Tontini ainda lembra que a torcida do clube mandante estará em imensa maioria e a presença de pessoas portando camisas e objetos alusivos ao adversário pode ensejar atos de hostilidade, gerando violência, o que se busca evitar com a medida.

O juiz também afirmou que o Ministério Público do Paraná apenas fez a sugestão e o Atlético Paranaense e as torcidas organizadas do clube é que concordaram com a medida e decidiram implantá-la em um projeto-piloto.

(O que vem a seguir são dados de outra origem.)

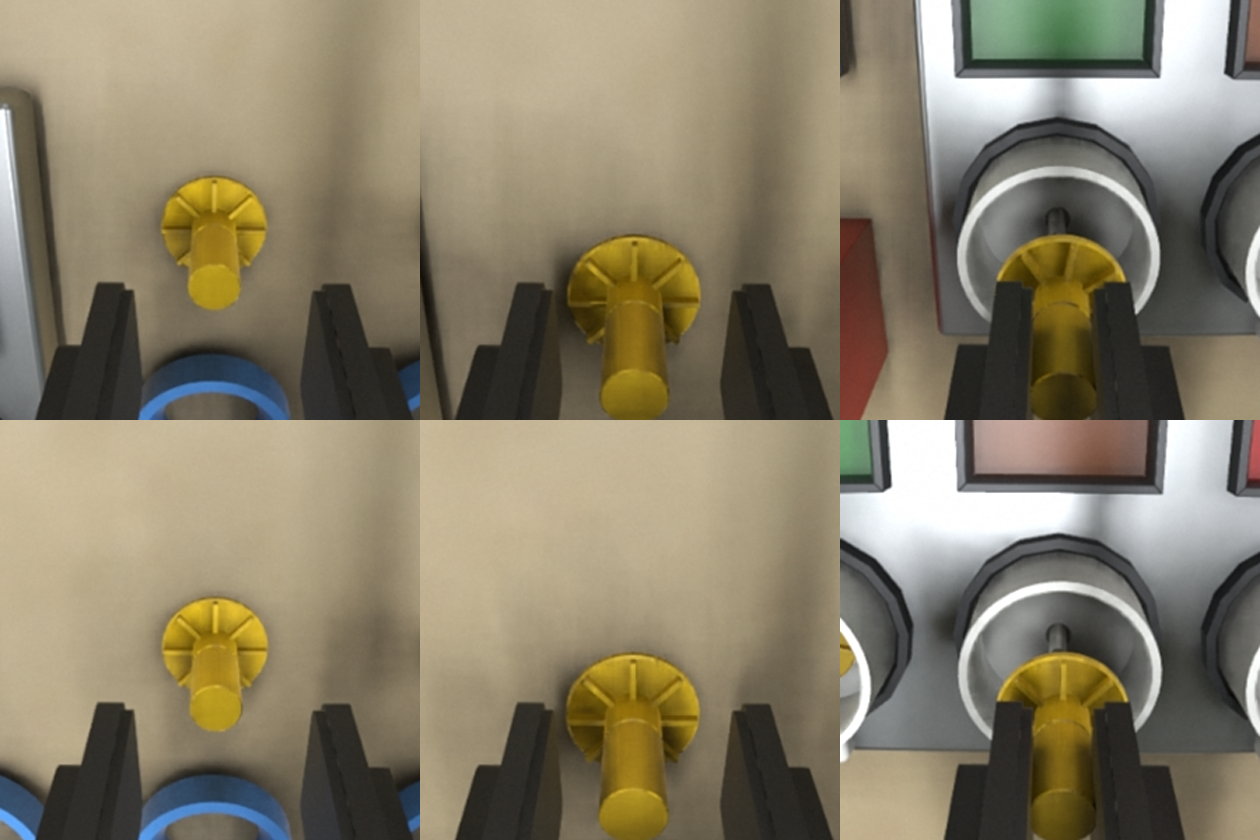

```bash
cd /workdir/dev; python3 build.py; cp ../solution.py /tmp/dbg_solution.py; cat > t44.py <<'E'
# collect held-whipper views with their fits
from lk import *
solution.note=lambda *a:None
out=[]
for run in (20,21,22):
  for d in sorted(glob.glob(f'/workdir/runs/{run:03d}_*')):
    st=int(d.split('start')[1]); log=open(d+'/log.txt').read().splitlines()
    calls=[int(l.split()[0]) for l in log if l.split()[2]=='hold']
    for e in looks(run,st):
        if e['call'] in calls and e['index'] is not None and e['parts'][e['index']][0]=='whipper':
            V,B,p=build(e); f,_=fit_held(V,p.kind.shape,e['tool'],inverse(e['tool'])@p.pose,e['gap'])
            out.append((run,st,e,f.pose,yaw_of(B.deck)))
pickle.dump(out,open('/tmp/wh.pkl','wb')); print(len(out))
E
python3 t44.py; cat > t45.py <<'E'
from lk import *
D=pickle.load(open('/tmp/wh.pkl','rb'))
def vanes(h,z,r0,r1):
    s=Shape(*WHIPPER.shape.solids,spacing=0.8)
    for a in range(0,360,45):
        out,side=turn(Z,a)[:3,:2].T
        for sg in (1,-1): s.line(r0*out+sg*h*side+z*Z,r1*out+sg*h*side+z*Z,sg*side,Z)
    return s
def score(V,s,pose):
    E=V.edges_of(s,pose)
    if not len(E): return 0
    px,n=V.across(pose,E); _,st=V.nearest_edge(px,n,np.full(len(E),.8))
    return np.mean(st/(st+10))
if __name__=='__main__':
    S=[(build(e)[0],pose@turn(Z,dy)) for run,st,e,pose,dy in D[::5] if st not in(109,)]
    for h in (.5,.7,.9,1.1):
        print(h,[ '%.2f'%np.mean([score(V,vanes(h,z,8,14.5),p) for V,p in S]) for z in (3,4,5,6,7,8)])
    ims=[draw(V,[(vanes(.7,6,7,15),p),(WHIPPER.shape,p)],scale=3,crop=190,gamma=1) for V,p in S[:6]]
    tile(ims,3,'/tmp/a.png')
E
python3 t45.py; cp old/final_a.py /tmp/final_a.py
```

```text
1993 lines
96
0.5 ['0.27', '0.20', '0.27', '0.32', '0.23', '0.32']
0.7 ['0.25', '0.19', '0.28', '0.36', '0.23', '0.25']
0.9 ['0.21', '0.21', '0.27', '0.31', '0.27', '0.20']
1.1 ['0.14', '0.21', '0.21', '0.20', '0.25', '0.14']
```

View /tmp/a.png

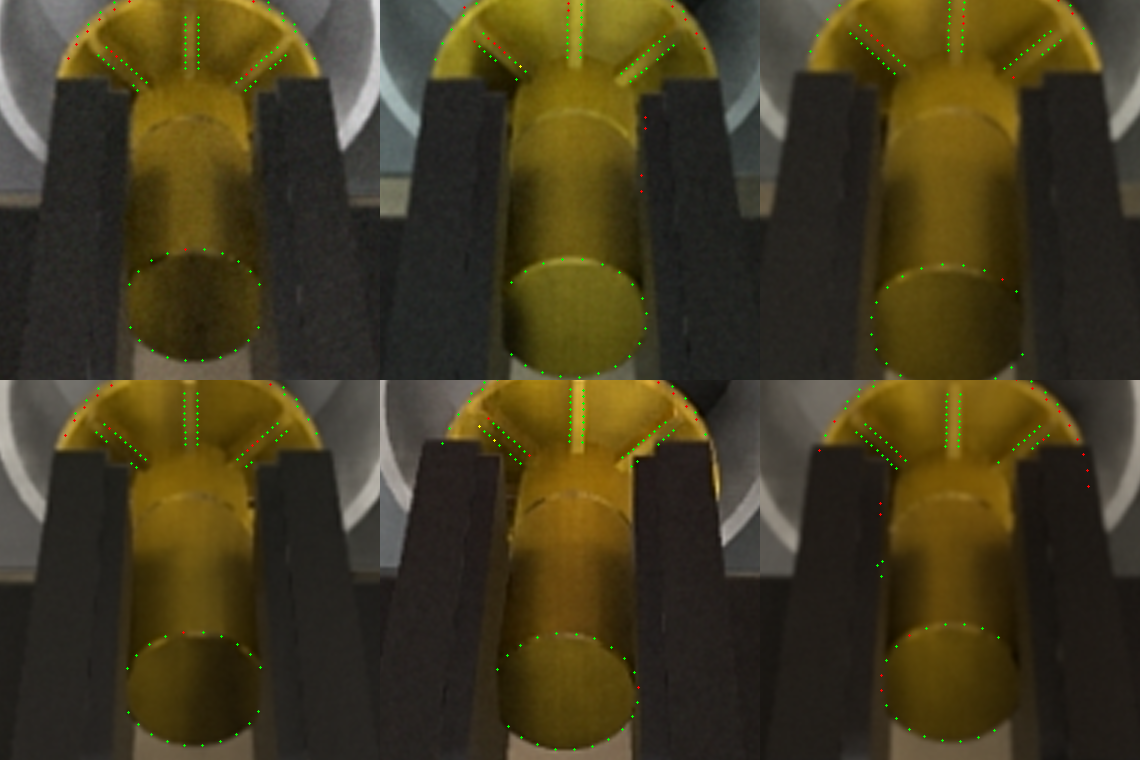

Ao final da decisão, o juiz ainda apontou que “a realização de jogos de futebol com a chamada ‘torcida única’ têm ocorrido com frequência em outros Estados da Federação, como São Paulo, Rio de Janeiro e até mesmo em Minas Gerais”, o que mostraria a inexistência de ilegalidade.

Com o indeferimento do pedido, os torcedores do time cruzeirense que quiserem assistir a partida terão que comprar ingressos da torcida atleticana.

O time mineiro afirmou que não entrará com um novo pedido na Justiça.